Dex shook his head. “Not that I’ve observed. But there are cracks in the walls that let in vast amounts of icy wind. You may prefer to live in London after experiencing a winter here.”
“I shan’t. I have a feeling that this castle and I are going to become fast friends. When I write the sequel to The Dragon and the Blue Star, I’ll set it in just such a castle. In fact, the castle will be a character in the novel.”
Dex smiled despite the stretching pain of the scars on his cheeks. He’d been worried that she would hate the castle and here she was already making it a character in a future novel. She constantly surprised and disarmed him.
She turned to him with shining eyes. “Are you smiling?”
“Never.”
“I think you were smiling. Come, my duke, show me my new abode.” She took his hand and led him forward.

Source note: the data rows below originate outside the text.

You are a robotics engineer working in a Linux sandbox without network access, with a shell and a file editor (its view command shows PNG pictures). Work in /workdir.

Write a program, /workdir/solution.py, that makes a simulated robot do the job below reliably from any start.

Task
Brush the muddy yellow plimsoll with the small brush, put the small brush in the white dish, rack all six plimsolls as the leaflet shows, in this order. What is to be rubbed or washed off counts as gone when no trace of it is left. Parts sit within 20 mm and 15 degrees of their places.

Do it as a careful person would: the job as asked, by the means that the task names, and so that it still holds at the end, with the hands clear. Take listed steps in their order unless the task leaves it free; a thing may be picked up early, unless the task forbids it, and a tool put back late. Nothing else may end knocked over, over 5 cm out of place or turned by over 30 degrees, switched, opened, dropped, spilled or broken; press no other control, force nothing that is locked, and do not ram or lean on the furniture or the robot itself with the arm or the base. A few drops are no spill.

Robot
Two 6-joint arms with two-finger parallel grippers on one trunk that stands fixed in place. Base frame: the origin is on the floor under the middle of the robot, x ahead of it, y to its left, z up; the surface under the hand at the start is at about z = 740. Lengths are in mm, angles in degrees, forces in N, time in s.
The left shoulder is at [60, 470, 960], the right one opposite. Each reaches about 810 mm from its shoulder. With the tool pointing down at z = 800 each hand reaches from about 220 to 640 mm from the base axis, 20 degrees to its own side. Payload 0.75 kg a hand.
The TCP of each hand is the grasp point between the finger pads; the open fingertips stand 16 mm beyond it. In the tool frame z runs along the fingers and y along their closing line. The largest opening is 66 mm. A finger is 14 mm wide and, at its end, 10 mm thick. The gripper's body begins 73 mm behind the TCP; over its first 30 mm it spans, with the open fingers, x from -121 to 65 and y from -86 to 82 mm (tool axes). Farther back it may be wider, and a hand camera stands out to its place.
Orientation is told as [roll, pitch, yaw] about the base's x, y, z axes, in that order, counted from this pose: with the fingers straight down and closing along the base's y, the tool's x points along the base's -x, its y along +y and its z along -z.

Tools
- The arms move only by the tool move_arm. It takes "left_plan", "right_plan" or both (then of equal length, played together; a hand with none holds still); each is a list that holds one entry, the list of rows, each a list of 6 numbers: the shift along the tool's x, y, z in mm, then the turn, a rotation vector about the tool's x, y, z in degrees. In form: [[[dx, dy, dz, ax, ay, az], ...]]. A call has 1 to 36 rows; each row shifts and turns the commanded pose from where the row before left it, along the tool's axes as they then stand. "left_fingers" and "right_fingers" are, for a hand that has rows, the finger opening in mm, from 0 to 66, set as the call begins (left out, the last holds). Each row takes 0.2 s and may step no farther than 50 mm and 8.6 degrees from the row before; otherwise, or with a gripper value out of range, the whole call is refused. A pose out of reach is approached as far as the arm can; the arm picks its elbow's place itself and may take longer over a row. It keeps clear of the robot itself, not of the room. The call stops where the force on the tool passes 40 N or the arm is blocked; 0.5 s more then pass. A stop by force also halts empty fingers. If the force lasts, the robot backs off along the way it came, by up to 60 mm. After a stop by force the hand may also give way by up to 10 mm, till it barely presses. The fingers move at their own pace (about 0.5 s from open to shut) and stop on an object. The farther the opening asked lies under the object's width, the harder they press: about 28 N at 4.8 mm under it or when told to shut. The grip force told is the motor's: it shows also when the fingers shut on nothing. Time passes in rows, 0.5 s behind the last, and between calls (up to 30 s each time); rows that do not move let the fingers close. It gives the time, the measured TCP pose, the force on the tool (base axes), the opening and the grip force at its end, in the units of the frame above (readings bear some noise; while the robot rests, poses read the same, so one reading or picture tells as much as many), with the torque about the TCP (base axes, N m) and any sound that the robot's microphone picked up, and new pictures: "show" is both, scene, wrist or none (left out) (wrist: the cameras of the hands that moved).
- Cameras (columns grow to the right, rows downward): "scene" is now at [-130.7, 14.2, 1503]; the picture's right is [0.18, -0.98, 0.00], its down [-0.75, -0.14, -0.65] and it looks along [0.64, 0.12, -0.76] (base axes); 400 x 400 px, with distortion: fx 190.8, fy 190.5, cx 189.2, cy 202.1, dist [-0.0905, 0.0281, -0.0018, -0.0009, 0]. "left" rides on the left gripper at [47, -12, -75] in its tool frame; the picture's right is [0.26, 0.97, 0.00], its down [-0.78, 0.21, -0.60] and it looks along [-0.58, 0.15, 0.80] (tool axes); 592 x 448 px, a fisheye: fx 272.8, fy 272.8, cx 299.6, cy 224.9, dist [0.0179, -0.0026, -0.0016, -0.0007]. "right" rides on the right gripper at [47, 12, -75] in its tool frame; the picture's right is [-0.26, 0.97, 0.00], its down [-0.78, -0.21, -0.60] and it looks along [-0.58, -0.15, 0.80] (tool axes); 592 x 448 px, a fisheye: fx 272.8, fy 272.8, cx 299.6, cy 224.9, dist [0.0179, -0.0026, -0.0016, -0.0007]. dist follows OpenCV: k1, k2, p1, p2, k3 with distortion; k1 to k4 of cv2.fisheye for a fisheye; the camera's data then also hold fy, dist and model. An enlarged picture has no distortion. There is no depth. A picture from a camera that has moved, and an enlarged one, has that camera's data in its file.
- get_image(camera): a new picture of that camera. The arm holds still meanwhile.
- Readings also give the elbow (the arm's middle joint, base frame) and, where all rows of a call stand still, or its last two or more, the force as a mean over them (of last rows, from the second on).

McArdle, who had reached the castle ahead of them, glanced askance at the slip of a girl who had brought such merry chaos to the house in London. He made the introductions and Ana had a kind word for each member of the staff, from Mrs. Hedges, the jolly housekeeper, to the youngest scullery maid.
It was too much. She was too much. He was in grave danger of being charmed out of his customary malaise.
“I must visit my ailing steward,” he said gruffly as they entered the great hall. “I’ll see you for a light supper later this evening.”
As the duke strode back out the door without a backward glance, only one thought ricocheted round Ana’s mind: and after supper . . . the wedding night.
They’d slept in separate rooms in the inn on the journey from London to Surrey. Travel-weary, Ana had been only too happy to snuggle up on a comfortable bed and fall into an immediate slumber. But tonight . . . tonight there would be no peaceful slumber.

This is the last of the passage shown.